STOCKS | Staff Reporter, Singapore

ISR Capital at risk of being placed under SGX-ST watchlist

It booked three consecutive years of pre-tax losses and six-month average daily market cap of $11m.

Management consulting firm ISR Capital is at risk of being included to the SGX watchlist after recording pre-tax losses for three consecutive financial years and a six-month average daily market cap of $11m as at 20 June, a filing with the Singapore Exchange (SGX) revealed.

Under the rules of the SGX’s listing manual, the market regulator will place an issuer on the Singapore Exchange Securities Trading (SGX-ST) watchlist if the firm records three consecutive years of pre-tax losses, as well as an average daily market cap of less than $40m over the last six months.

“Investors should also note that pursuant to Practice Note 13.2 Paragraph 2.1, the Exchange conducts quarterly reviews to identify issuers to be included on the watch-list,” ISR Capital noted. The quarterly review will take place on the first market day of March, June, September and December of each year.

It will make an immediate announcement should it be notified by the local bourse that it will be placed on the watchlist.

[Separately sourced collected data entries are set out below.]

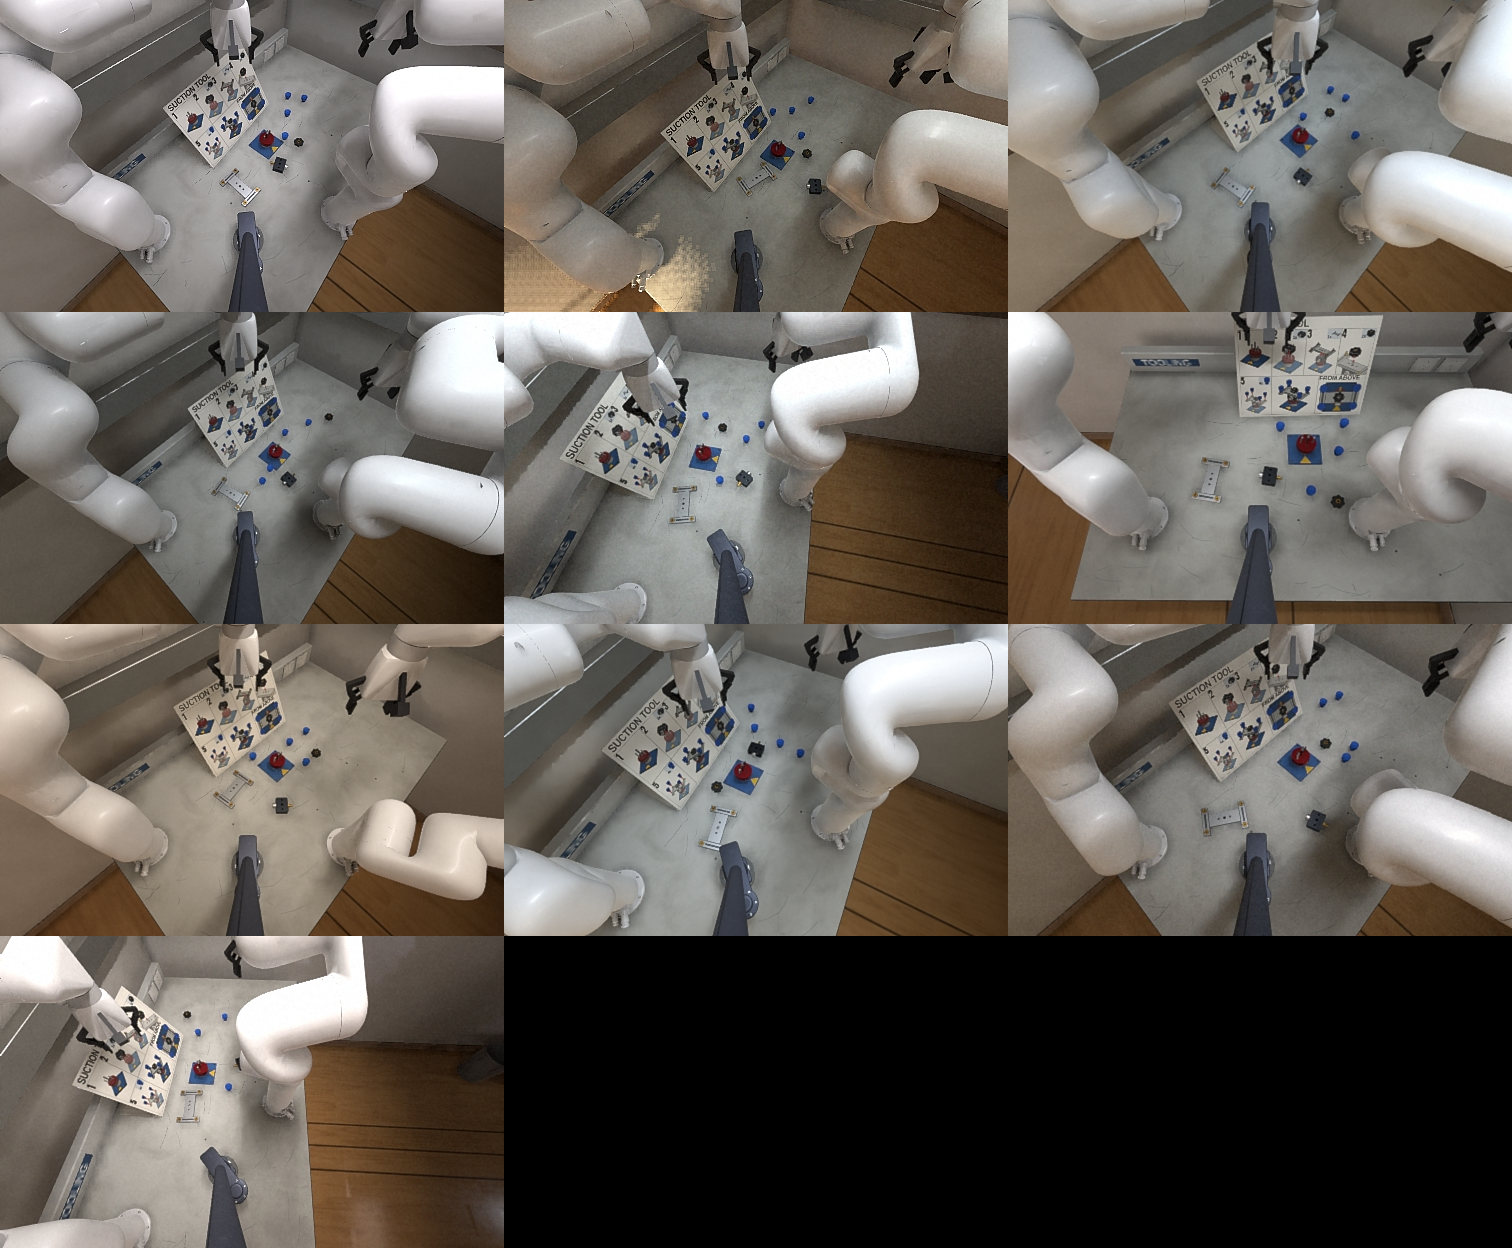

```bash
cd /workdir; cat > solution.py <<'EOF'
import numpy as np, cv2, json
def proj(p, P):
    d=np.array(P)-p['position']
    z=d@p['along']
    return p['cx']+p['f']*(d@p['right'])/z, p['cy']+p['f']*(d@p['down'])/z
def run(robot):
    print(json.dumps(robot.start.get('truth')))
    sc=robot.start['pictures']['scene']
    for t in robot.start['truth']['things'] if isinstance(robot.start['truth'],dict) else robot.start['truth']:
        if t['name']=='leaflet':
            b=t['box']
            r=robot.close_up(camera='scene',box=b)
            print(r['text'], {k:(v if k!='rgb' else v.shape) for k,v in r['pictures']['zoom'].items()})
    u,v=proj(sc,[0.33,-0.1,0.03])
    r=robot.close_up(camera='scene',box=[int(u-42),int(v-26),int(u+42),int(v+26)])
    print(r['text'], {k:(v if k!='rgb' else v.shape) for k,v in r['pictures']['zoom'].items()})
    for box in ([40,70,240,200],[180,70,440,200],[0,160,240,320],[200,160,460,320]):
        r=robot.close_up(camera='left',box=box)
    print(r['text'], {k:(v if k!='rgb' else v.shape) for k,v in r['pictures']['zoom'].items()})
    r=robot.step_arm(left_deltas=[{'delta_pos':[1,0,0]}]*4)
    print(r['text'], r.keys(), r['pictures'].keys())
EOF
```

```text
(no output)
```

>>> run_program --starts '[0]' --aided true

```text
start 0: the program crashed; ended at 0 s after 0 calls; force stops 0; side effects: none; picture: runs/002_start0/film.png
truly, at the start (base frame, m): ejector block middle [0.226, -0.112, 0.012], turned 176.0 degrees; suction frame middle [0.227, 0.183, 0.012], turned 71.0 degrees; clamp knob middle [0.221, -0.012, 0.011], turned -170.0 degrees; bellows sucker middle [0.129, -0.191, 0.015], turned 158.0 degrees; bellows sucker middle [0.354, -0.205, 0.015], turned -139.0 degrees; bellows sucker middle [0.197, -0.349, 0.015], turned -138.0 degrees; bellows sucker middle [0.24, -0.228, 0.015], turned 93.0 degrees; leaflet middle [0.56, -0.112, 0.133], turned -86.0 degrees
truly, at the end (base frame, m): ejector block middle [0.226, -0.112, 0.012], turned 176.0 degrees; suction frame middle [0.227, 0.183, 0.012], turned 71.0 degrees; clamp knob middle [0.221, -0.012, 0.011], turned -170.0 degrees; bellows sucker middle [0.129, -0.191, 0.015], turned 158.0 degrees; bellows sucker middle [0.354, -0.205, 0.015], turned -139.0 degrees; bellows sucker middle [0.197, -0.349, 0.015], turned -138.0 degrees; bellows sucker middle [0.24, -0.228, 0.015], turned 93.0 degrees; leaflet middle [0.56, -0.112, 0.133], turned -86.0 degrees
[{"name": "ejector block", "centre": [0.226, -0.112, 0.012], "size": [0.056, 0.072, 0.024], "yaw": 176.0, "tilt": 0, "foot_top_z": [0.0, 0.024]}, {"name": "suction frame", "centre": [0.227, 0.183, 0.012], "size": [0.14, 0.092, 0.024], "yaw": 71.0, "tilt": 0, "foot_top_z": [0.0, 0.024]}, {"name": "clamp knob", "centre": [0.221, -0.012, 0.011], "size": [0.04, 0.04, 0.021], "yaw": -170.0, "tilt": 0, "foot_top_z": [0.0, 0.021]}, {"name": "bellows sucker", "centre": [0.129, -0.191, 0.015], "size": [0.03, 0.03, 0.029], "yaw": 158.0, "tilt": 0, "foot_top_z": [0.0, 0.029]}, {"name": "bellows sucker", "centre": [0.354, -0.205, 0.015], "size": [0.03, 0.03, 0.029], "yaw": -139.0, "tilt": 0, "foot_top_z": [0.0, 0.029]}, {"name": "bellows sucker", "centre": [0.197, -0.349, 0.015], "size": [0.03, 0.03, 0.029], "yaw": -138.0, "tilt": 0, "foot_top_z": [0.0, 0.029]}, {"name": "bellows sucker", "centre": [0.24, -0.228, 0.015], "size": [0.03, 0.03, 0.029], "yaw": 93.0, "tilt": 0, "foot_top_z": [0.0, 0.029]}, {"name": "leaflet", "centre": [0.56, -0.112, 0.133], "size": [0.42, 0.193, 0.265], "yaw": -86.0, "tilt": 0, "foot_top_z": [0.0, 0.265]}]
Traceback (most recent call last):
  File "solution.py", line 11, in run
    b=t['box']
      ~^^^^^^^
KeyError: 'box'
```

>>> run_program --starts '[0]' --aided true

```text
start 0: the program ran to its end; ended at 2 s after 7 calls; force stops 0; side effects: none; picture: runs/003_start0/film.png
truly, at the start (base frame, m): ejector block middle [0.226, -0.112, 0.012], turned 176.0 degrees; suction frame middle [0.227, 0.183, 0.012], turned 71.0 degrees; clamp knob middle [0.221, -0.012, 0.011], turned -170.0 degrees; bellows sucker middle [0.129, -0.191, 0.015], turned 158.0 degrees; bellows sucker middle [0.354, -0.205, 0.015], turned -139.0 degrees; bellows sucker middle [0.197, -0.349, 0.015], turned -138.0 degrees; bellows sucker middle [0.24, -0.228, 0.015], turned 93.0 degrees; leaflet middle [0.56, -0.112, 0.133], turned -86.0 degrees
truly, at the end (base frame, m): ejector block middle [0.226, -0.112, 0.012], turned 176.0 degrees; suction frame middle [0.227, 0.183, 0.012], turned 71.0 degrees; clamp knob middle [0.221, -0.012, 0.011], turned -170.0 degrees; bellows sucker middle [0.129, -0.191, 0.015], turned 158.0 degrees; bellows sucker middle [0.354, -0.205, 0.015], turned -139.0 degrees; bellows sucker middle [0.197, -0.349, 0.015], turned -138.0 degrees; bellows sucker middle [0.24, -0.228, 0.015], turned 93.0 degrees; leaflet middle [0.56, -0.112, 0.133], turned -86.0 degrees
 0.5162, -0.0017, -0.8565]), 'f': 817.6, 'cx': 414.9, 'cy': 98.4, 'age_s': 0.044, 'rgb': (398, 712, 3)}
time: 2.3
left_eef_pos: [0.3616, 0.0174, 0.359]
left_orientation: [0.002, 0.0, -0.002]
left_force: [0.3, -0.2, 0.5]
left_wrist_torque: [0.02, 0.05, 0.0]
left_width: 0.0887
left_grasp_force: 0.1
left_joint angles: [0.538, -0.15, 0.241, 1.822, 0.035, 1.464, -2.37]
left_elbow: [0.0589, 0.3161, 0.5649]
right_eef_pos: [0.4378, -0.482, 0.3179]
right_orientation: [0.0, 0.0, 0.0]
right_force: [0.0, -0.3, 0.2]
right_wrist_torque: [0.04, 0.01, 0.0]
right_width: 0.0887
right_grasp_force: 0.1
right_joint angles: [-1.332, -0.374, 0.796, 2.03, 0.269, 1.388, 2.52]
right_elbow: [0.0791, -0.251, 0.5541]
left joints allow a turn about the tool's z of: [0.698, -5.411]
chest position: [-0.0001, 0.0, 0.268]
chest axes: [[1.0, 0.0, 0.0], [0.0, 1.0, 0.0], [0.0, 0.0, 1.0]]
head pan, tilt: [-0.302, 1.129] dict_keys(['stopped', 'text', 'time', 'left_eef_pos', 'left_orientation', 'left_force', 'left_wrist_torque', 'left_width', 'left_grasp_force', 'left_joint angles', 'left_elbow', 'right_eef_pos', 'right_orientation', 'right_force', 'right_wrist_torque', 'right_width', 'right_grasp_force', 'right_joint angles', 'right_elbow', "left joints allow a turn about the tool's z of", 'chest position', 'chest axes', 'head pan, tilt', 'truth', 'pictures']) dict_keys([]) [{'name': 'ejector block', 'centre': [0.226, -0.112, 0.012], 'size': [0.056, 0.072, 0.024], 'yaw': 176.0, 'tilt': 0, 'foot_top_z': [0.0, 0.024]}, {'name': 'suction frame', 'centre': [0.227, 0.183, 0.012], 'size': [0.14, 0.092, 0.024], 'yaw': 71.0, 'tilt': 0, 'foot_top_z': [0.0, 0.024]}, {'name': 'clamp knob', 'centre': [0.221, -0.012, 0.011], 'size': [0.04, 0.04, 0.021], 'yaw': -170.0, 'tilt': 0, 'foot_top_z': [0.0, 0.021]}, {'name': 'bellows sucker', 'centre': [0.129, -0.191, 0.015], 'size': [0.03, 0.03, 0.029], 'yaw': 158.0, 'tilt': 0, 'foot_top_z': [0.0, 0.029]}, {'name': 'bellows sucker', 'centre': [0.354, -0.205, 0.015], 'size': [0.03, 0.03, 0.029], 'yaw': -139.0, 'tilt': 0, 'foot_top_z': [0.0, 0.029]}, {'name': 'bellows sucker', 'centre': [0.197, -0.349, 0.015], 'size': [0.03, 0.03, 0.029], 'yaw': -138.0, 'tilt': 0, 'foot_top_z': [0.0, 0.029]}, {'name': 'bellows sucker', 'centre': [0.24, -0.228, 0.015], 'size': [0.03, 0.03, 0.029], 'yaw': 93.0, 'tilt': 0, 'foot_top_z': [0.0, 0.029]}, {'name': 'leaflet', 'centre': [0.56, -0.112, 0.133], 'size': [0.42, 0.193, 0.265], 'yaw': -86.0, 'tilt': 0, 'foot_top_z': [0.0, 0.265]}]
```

ISR Capital joins consumer electronics retailer TT International which also faces the risk of inclusion in thee watchlist.

On 6 June, six mainboard-listed firms were included in the watchlist after they all failed to have a volume weighted average price of at least $0.20 per share. The day prior, semiconductor equipment manufacturer ASTI Holdings, Raffles Infrastructure Holdings and engineering firm Mencast Holdings were also notified that they would be placed on the watchlist based on their pre-tax losses for the most recently completed consecutive financial years, as well as failure to have an average daily market capitalisation of $40m or more over the last six months.

Issuers placed on the watchlist have 36 months to be removed from the list. Failure to do so will result in the delisting of the company from the SGX-ST or suspension of the firm’s shares with a view to delist the company.